Question about the future of Xorg
Carsten Haitzler
raster at rasterman.com
Fri Jun 13 23:33:54 UTC 2025
On Fri, 13 Jun 2025 17:37:59 -0400 (EDT) Vladimir Dergachev
<volodya at mindspring.com> said:
>
>
> On Fri, 13 Jun 2025, Carsten Haitzler wrote:
>
> > On Fri, 13 Jun 2025 11:41:54 -0400 (EDT) Vladimir Dergachev
> > <volodya at mindspring.com> said:
> >
> >>
> >> I am using KDE right now, and the kwin compositor has 3 choices for "keep
> >> window thumbnails": "Never", "Only for shown windows" and "Always". And,
> >> of course, I can switch compositor off with Alt-Shift-F12.
> >
> > this is in x11?
>
> Yes. Probably old - I am keeping it on Ubuntu 20.04 until the search
> results get published, this way I have the same compiler and tools I
> started the search with. My other computers use newer software.
>
> >
> >> I tried setting "Always" and the system bogs down completely. So I usually
> >> have it with "Only for shown windows". Once every few weeks I am doing
> >> something particularly demanding of it and I just switch the compositor
> >> off.
> >
> > wth do you run and do to be that bad. i have NEVER seen anything like
> > this... not on my laptops with integrated gpu's... not on my desktop with
> > discrete...
>
> This is a Dell, it has an integrated Intel GPU and and NVidia one. I
> usually don't use NVidia GPU - too much heat and no visible benefit.
>
> The NVidia chip is Geforce MX 130, 2 GB RAM.
what intel chip/gpu?
> > maybe it's a kde problem/thing? like i can have 50+ windows with zero issue.
>
> If you have a fresh reboot it is fine, but if you keep it running for
> months it gradually gets slower.
>
> I found that restarting kwin and restarting plasmashell helps, and also
> occasionally I kill firefox and restart it. The latter is a nuisance,
> because while it does try to restore windows and tabs it does not restore
> all of them.
this smells of some kind of leak? where? ... dunnos.
> Btw, if you have the same problem there is a setting in about:config
> that lets you increase timeout for reaching website. When you restart
> firefox and it tries to open 300 windows with 10-15 tabs each, the urls
> will timeout too early in default configuration. Change that setting fixes
> it (mostly).
i never restore tabs... when i close my browser.. i'm done. :)
> > currently have 27 and nothing is bothered at all. admittedly that's windows
> > spread across multiple virtual desktops... but i know i do NOT make any
> > effort to "undirect" windows to remove buffers for windows on other
> > desktops. i do know that they are completely nuked from the compositing
> > scene graph and get no render or even context change effort as the scene
> > graph skips them... but the buffers exist and use video ram. in today's
> > world that is not that much... unless you really e beginning to run very
> > low on video ram or "regular ram" for integrated gpu's - i don't see why
> > this matters?
>
> What's your screen resolution?
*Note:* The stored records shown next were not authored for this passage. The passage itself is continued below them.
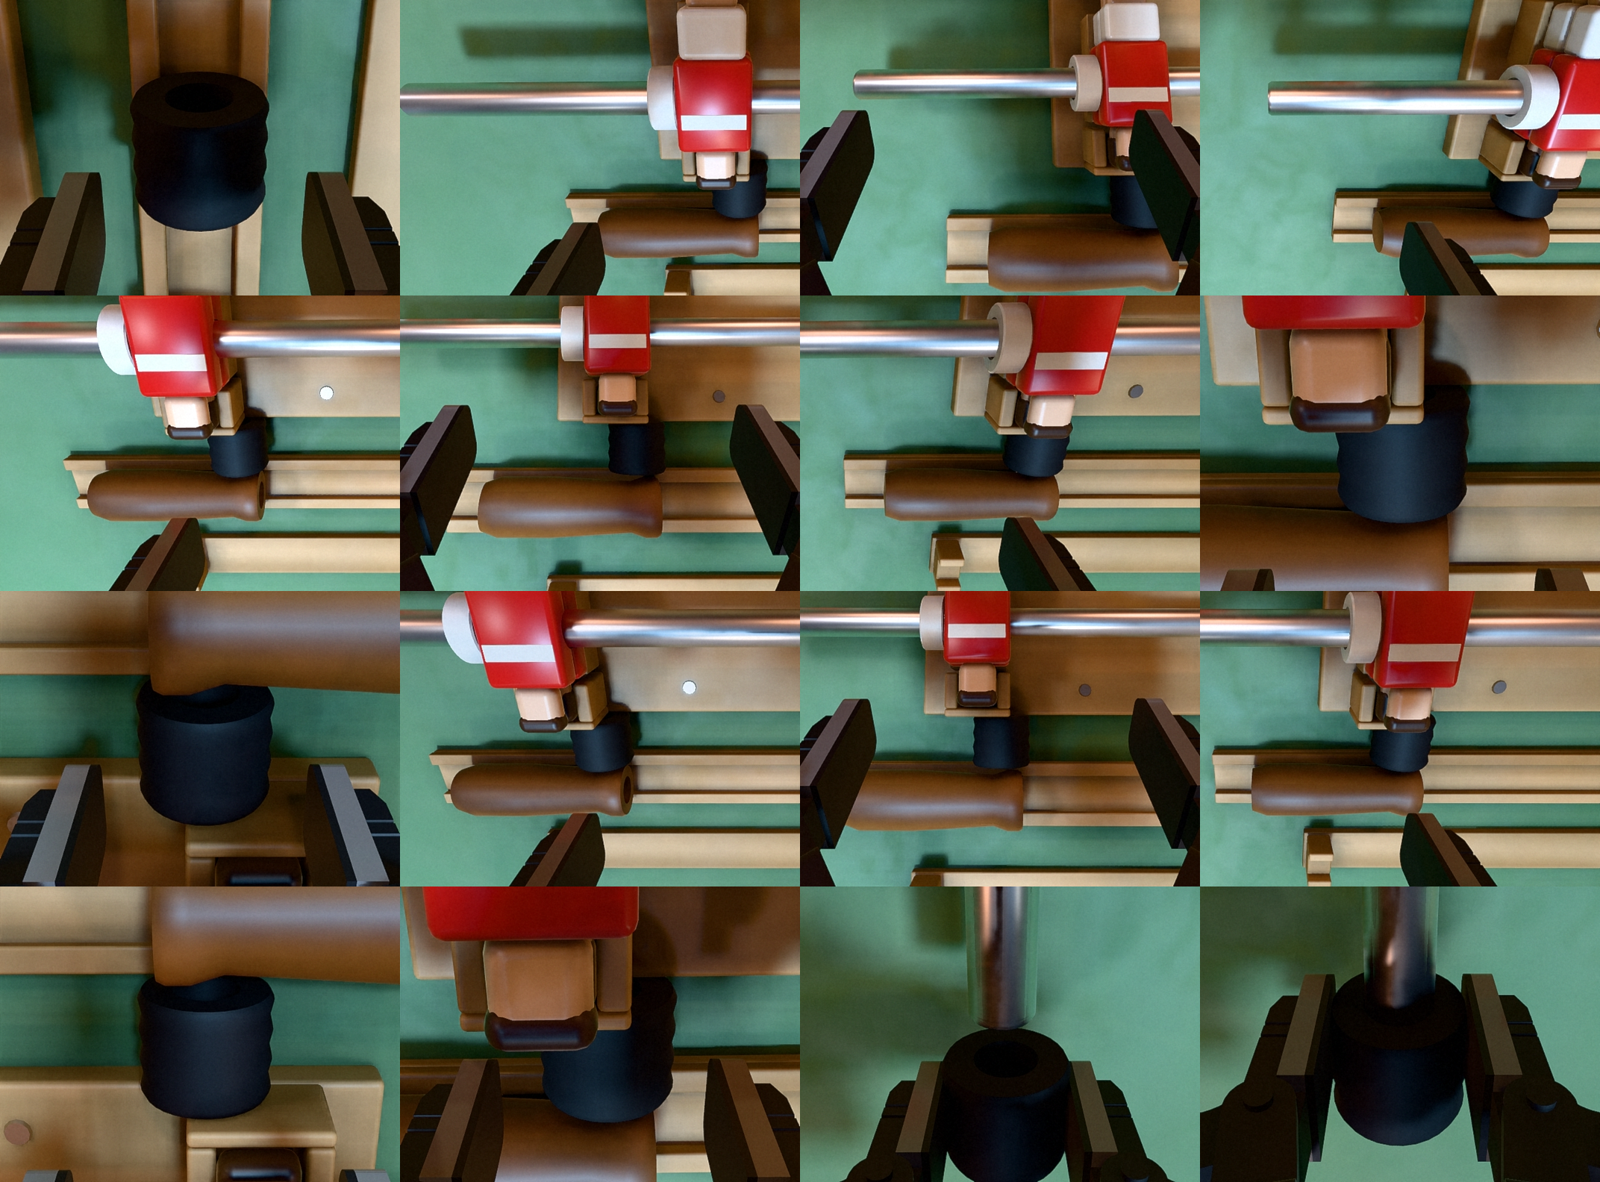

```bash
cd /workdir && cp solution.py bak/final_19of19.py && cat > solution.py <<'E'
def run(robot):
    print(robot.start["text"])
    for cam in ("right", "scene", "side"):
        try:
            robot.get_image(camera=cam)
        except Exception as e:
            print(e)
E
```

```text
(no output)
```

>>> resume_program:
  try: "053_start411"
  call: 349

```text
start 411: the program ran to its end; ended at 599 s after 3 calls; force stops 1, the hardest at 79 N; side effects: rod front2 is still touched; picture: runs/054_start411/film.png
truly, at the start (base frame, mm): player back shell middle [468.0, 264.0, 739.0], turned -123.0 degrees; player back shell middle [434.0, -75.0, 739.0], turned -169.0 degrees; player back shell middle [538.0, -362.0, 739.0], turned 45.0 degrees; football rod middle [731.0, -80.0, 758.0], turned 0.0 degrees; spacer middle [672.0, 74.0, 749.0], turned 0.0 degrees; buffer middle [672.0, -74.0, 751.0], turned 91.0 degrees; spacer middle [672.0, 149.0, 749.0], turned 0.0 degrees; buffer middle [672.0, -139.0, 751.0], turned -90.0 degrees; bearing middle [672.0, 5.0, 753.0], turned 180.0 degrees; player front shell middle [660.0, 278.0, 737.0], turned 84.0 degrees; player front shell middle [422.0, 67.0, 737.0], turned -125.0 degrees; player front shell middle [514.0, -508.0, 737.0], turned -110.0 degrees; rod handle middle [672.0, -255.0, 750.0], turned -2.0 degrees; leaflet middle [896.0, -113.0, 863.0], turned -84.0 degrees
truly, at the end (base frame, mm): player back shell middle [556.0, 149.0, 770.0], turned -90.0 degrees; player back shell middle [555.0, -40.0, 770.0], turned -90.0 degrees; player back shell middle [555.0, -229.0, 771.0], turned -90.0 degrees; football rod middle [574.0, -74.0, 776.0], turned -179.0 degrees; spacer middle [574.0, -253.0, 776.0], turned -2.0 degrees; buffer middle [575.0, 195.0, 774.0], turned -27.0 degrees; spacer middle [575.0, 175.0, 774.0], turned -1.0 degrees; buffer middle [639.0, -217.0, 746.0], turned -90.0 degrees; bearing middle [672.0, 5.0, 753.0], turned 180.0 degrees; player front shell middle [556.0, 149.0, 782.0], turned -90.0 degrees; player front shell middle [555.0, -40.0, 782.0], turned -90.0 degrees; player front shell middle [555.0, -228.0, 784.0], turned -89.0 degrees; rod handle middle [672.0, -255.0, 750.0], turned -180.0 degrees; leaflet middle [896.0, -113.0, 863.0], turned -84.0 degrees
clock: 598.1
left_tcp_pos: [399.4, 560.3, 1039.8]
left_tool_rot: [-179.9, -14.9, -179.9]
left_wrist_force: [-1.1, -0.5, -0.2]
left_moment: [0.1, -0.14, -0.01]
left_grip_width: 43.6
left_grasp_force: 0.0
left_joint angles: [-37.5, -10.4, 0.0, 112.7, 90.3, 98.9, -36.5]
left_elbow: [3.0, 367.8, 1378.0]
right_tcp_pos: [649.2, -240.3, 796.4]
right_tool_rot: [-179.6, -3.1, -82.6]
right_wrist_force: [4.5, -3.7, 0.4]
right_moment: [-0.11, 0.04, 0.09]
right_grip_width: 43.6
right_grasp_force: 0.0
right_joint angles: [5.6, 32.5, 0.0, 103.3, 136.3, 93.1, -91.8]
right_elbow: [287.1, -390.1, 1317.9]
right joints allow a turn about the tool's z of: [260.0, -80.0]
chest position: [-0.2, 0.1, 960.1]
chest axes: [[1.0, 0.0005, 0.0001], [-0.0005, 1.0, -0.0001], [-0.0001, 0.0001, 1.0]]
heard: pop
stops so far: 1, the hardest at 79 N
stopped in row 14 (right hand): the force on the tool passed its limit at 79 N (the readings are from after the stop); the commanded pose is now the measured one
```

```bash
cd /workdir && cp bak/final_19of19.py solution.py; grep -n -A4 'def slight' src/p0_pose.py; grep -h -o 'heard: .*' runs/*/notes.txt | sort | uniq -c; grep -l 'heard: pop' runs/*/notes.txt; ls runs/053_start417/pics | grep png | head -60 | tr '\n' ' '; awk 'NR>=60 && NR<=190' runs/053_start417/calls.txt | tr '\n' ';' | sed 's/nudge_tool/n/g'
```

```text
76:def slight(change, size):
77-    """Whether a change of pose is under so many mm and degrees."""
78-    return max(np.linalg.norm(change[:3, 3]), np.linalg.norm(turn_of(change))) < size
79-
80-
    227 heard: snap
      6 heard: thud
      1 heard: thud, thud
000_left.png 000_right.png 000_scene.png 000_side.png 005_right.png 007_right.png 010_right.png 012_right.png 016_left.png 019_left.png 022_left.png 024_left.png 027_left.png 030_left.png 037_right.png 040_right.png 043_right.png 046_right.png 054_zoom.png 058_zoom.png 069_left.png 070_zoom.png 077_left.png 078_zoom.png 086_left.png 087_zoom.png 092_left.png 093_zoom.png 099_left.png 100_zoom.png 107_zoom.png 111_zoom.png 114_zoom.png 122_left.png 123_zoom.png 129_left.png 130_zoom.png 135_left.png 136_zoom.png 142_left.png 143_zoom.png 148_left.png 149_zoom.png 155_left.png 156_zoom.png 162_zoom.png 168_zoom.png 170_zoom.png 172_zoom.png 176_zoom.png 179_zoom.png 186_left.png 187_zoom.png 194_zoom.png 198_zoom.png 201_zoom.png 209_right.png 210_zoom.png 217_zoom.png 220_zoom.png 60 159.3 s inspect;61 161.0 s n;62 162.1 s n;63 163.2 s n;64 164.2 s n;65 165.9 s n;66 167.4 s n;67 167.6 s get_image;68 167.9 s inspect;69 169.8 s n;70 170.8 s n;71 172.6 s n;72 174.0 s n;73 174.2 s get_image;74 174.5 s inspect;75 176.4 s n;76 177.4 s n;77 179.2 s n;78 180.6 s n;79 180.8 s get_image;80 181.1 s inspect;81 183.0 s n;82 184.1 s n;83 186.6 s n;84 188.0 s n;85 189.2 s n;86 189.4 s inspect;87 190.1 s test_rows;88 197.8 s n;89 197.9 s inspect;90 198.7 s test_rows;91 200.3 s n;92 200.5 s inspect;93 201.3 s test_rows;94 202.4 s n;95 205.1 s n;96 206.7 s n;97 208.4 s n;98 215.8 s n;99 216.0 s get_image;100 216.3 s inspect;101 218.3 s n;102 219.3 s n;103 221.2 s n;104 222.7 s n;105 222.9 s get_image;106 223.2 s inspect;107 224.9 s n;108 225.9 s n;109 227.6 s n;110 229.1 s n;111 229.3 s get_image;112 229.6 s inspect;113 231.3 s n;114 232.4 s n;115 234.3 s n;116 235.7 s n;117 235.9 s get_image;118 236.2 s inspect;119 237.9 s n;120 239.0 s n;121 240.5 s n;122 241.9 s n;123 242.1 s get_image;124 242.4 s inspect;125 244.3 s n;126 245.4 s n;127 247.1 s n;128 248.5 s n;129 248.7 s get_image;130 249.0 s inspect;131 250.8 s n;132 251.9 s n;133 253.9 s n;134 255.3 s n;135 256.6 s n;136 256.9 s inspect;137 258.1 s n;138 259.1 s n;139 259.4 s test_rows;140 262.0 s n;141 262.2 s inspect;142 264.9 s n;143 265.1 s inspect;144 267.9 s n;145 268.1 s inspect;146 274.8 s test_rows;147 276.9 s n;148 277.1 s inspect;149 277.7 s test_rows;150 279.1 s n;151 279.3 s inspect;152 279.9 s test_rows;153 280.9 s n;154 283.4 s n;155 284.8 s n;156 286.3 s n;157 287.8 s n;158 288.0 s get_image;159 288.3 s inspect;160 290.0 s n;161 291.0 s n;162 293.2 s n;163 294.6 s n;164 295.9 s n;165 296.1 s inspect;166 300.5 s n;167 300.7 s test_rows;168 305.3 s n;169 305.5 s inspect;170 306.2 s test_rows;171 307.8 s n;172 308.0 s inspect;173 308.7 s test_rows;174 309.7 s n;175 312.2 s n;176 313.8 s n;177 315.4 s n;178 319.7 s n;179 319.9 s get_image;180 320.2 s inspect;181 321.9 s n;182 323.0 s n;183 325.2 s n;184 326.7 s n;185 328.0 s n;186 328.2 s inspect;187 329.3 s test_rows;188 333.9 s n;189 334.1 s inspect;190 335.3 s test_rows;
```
Mine is 3840x2160, so a single full screen
> buffer should be 33MB. A few hundred buffers and you would be out of RAM
> on discrete GPU (and way earlier on my NVidia chip).
2560x1440. i do have 16gb ram on the card - but ... how many windows do you
have normally around... and are they all "maximized" ? as it's a window that
consumes a buffer.
> > what's your working style? put 50+ windows on a single desktop and "alt+tab"
> > between them?
>
> I got 8 virtual screens, and a bunch of windows on each of them. Most are
> firefox.
and how many ffox windows?
> What happens is that I work on something and it usually involves 10-20
> windows, but then I have to pause or wait for one reason or another and
> I switch to something else.
10-20 is not too much. and at your fullscreen 33m per window that's ~300-700m -
so not a problem for memory usage. even if you run out of vram the gpu can
migrate some buffers/textures to system ram and map them over the pcie bus as
render targets. its a bit slower. it might not migrate and just alloc new
buffers there never migrating lesser used ones off. that'd be a "poor caching
algorithm" :)
> It is very convenient that I just leave things as they are and then I just
> come back and pick up where I left off. Often I minimize the windows
> because I only got 8 virtual screens - its a compromise for space in KDE
> panel.
>
> Looking at xrestop right now, kwin has 69 pixmaps and uses 2.7GB RAM,
> while firefox has 276 pixmaps and only 300MB RAM. There are a bunch of
> other windows, mostly konsole. Compositing is on right now. I am pretty
> sure firefox has a lot more than 69 windows.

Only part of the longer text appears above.